TSPO expression in the hippocampal region of the normal mouse brain. (A) TSPO expression (red) and DAPI (blue) to label the distinctive structural features of the region. Strong TSPO immunoreactivity is observed within the subgranular zone of the dentate gyrus and the ependyma. (B) TSPO (red) colocalizes at low levels with Nestin+ cell bodies (green), but not processes, in the subgranular zone of the dentate gyrus. (C) TSPO expression (red) does not colocalize with GFAP+ astrocytes (green) of the hippocampus, though is present in GFAP+ neural stem/progenitor cells of the subgranular zone, further confirming the expression of TSPO in neural stem/progenitor cells.
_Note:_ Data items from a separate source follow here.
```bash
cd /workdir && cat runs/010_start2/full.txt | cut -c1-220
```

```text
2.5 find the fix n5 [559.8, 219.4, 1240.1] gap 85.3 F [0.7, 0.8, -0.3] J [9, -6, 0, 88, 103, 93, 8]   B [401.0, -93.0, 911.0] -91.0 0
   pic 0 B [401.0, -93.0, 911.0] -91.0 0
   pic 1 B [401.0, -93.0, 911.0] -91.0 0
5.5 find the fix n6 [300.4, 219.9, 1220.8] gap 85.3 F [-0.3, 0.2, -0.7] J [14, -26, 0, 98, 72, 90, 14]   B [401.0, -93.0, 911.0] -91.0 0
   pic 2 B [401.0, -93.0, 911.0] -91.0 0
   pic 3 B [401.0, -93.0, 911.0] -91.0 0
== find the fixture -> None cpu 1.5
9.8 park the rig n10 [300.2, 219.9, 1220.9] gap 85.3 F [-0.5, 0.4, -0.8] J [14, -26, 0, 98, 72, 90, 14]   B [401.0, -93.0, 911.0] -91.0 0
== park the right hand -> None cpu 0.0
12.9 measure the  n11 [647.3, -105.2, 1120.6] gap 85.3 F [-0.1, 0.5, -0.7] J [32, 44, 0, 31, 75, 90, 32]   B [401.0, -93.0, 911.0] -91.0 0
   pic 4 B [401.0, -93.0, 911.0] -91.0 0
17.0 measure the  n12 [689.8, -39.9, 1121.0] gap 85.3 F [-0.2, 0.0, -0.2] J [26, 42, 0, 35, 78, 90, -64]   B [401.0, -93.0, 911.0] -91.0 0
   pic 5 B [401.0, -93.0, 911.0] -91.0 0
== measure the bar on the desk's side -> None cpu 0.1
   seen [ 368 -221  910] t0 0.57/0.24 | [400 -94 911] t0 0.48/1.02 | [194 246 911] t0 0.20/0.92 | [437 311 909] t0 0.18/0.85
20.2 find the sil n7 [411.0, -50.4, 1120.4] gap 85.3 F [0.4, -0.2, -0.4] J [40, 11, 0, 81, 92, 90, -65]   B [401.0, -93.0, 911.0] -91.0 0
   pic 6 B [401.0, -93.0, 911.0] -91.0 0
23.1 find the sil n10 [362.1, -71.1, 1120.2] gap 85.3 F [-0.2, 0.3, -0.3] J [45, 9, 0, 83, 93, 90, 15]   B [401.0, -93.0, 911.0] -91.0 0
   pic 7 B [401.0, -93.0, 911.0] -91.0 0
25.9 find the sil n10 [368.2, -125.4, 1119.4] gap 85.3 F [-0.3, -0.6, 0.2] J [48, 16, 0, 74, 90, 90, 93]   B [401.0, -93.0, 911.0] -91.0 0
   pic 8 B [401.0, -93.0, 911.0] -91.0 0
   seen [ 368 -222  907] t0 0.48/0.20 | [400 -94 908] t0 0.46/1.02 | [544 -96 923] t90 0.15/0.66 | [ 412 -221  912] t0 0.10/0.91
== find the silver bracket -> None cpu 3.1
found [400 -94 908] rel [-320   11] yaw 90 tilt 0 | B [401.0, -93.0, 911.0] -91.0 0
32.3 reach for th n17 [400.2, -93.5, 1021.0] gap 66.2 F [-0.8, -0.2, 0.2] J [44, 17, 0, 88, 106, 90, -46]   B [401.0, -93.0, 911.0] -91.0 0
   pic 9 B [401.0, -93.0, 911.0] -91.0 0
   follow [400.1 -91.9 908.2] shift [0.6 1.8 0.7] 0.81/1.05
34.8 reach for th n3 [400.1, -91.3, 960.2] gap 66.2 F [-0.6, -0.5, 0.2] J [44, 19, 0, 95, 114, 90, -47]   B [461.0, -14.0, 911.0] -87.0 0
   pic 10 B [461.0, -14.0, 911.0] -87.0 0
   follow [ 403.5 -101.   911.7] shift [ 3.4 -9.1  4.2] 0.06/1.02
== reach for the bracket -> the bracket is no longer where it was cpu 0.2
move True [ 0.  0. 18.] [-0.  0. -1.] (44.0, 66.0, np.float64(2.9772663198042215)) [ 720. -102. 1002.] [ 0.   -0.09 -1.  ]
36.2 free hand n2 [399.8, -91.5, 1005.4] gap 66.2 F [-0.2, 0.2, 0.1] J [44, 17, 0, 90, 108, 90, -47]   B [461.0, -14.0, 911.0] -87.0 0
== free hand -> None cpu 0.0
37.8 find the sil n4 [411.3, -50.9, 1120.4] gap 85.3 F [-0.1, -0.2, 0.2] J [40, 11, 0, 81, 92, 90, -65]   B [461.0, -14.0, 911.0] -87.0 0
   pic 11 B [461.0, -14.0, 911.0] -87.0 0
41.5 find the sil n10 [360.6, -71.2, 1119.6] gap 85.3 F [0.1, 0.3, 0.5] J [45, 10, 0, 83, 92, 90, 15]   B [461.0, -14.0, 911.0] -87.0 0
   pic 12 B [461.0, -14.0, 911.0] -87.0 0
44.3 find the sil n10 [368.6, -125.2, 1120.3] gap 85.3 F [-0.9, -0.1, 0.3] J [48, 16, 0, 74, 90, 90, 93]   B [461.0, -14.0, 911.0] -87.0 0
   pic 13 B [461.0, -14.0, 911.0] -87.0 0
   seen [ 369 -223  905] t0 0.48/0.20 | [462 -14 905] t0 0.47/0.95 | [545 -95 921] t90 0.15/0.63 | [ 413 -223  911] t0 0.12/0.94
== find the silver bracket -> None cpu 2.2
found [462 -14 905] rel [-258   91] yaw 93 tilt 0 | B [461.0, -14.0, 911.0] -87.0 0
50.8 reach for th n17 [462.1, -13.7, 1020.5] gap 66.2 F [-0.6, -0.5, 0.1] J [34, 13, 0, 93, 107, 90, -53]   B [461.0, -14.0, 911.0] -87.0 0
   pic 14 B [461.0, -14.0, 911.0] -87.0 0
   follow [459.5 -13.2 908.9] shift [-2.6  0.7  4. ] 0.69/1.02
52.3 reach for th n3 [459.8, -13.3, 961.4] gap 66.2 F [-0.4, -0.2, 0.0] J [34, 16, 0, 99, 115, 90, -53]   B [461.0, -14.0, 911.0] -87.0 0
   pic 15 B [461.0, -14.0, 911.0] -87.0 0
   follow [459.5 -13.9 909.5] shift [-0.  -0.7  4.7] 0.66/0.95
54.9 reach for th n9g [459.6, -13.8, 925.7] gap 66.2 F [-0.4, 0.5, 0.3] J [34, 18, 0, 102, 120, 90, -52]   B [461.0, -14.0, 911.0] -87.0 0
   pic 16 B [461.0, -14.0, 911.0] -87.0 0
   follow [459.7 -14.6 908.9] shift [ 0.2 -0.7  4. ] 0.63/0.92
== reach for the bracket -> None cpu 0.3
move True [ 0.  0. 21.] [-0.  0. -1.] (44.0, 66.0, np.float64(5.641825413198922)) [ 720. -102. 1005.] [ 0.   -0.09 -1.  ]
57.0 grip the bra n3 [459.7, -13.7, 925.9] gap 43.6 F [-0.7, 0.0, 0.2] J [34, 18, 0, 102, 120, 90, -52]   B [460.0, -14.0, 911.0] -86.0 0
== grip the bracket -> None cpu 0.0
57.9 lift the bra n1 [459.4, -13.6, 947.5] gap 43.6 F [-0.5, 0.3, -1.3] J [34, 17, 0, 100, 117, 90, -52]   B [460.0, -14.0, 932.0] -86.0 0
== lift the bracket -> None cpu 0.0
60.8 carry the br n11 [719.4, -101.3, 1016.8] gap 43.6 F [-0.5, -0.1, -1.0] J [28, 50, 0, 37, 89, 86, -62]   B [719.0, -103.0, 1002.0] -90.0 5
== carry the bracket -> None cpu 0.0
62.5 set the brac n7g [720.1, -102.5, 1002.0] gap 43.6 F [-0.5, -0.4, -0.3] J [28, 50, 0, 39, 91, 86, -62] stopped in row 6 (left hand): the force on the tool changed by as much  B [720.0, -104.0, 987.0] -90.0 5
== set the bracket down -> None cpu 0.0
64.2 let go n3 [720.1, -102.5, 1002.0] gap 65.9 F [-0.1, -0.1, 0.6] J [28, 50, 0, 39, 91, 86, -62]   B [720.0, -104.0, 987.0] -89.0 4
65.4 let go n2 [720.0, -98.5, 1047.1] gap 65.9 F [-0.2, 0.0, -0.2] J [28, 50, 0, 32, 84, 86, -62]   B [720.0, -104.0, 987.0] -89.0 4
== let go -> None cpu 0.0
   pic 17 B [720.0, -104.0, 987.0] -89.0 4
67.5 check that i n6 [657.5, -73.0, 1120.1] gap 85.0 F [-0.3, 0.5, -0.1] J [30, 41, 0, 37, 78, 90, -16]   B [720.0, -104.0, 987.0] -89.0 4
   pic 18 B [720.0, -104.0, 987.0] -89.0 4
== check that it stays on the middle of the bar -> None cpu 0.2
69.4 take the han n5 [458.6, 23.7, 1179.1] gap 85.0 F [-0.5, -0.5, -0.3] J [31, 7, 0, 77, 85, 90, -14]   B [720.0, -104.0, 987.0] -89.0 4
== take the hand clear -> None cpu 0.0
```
Scale bar = 300 µm for (A), 20 µm for (B,C).

Figure 6

TSPO expression in the cerebellum of the normal mouse brain. (A) Sagittal view of TSPO expression (red) across the cerebellar region. Structural features of the region highlighted with DAPI (blue) to delineate cerebellar cortical layers. TSPO is expressed in the Purkinje cell layer and the molecular layer. Also of note is salient TSPO expression in the deep cerebellar nuclei. (B) Immunofluorescence staining with TSPO (red) and GFAP (green) in the Purkinje cell layer. TSPO is clearly discernible in Purkinje cells and the molecular layer, which contains dendritic projections. GFAP+ astrocytes/radial glia are also found in this region, though do not express TSPO. (C) Calbindin (green) and TSPO (red) immunostaining confirms significant colocalization of TSPO in the perinuclear region of Purkinje cells. Scale bars = 300 µm for (A), 20 µm for (B,C). ML = molecular layer, PCL = Purkinje cell layer, GCL = granule cell layer, DCN = deep cerebellar nuclei.